Par EuroMed Monitor
Pour obliger Israël à mettre fin à l’assassinat lent et délibéré de la députée palestinienne Khalida Jarrar, qui est en isolement israélien depuis 17 jours, le groupe de travail sur la détention arbitraire et la rapporteuse spéciale des Nations unies sur la violence contre les femmes et les filles, Reem Al-Salem, doivent prendre des mesures efficaces et immédiates. Ils doivent exiger sa libération immédiate et la fin de l’utilisation par Israël de la détention arbitraire, y compris la détention administrative, contre les Palestiniens.
Dans une lettre urgente adressée au Groupe de travail et au Rapporteur spécial nommés plus haut, Euro-Med Human Rights Monitor a détaillé les conditions de la détention arbitraire de Jarrar et de son isolement cruel dans une prison israélienne destinée aux femmes détenues pour des raisons pénales.
La lettre comprend également une plainte reçue par Euro-Med Monitor de la part du mari de Jarrar, Ghassan Jarrar.
Dans la plainte envoyée, Ghassan Jarrar fait savoir que l’administration pénitentiaire israélienne a placé sa femme à l’isolement dans la prison de Neve Terzia depuis 17 jours dans des conditions difficiles.
Selon la plainte, la militante des droits de l’homme, qui est en détention administrative depuis plus de huit mois, a été placée à l’isolement pour des raisons inconnues, car il n’y avait pas de base légale pour qu’elle soit retirée de la prison où elle était détenue.

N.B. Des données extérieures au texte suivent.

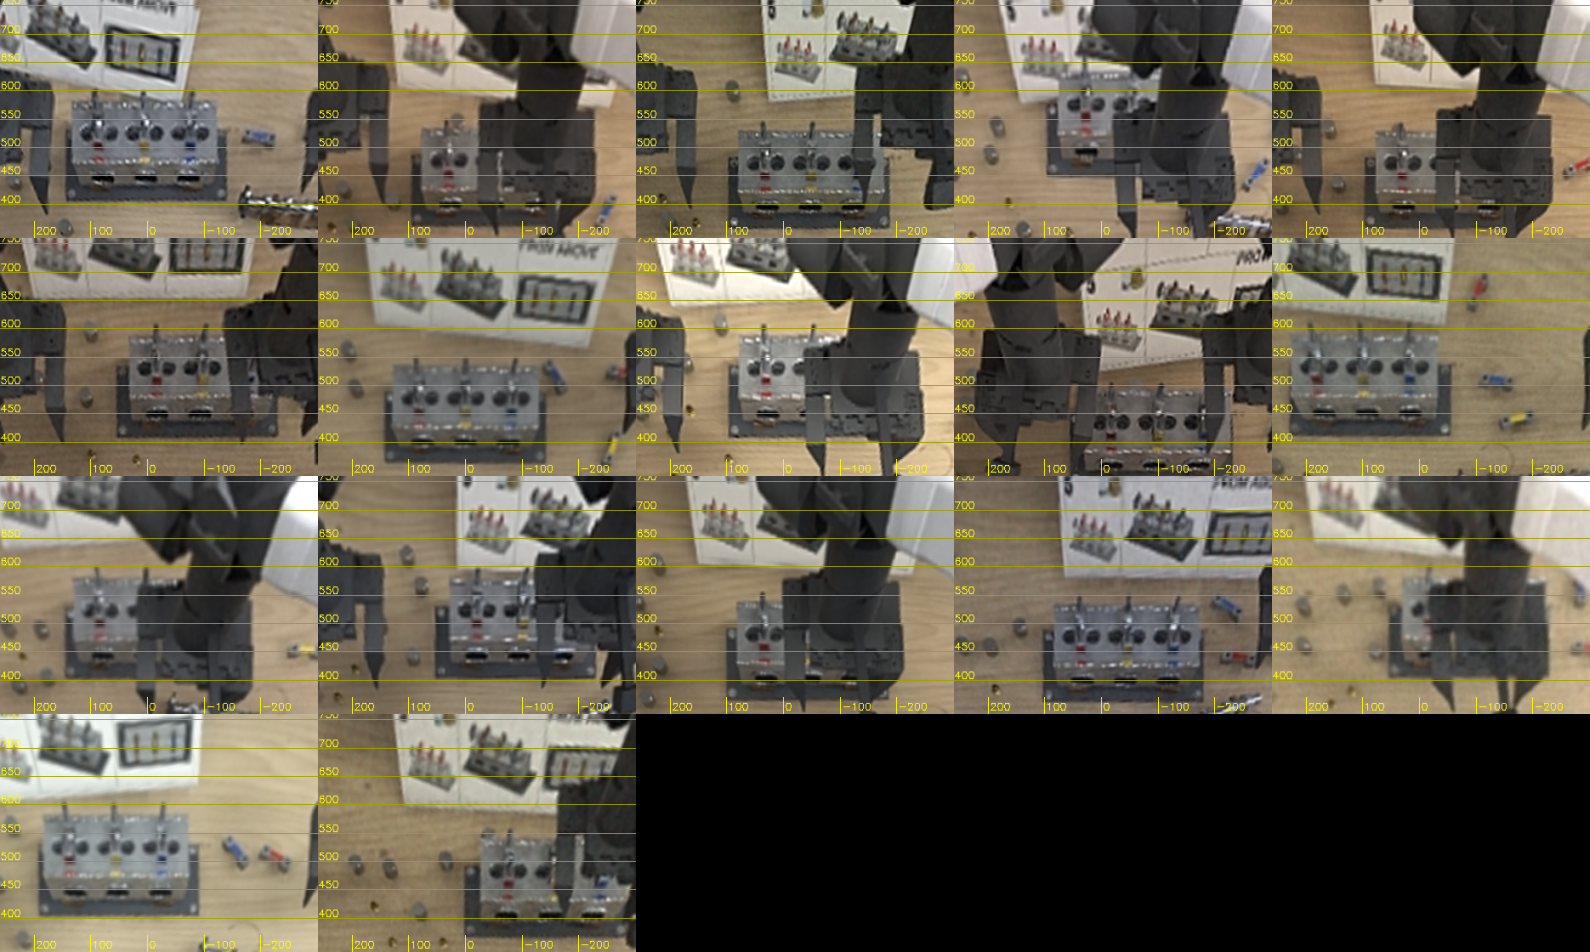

En outre, les autorités israéliennes ne l’ont pas informée de son transfert vers la nouvelle prison ; il lui est apparu évident qu’elle avait été placée à l’isolement dans une prison destinée aux femmes délinquantes, Neve Terzia.
Ghassan Jarrar a précisé que sa femme était détenue dans une cellule de 2,5 mètres sur 1,5 mètre, avec seulement un banc en béton pour dormir et des toilettes ouvertes sans rideau.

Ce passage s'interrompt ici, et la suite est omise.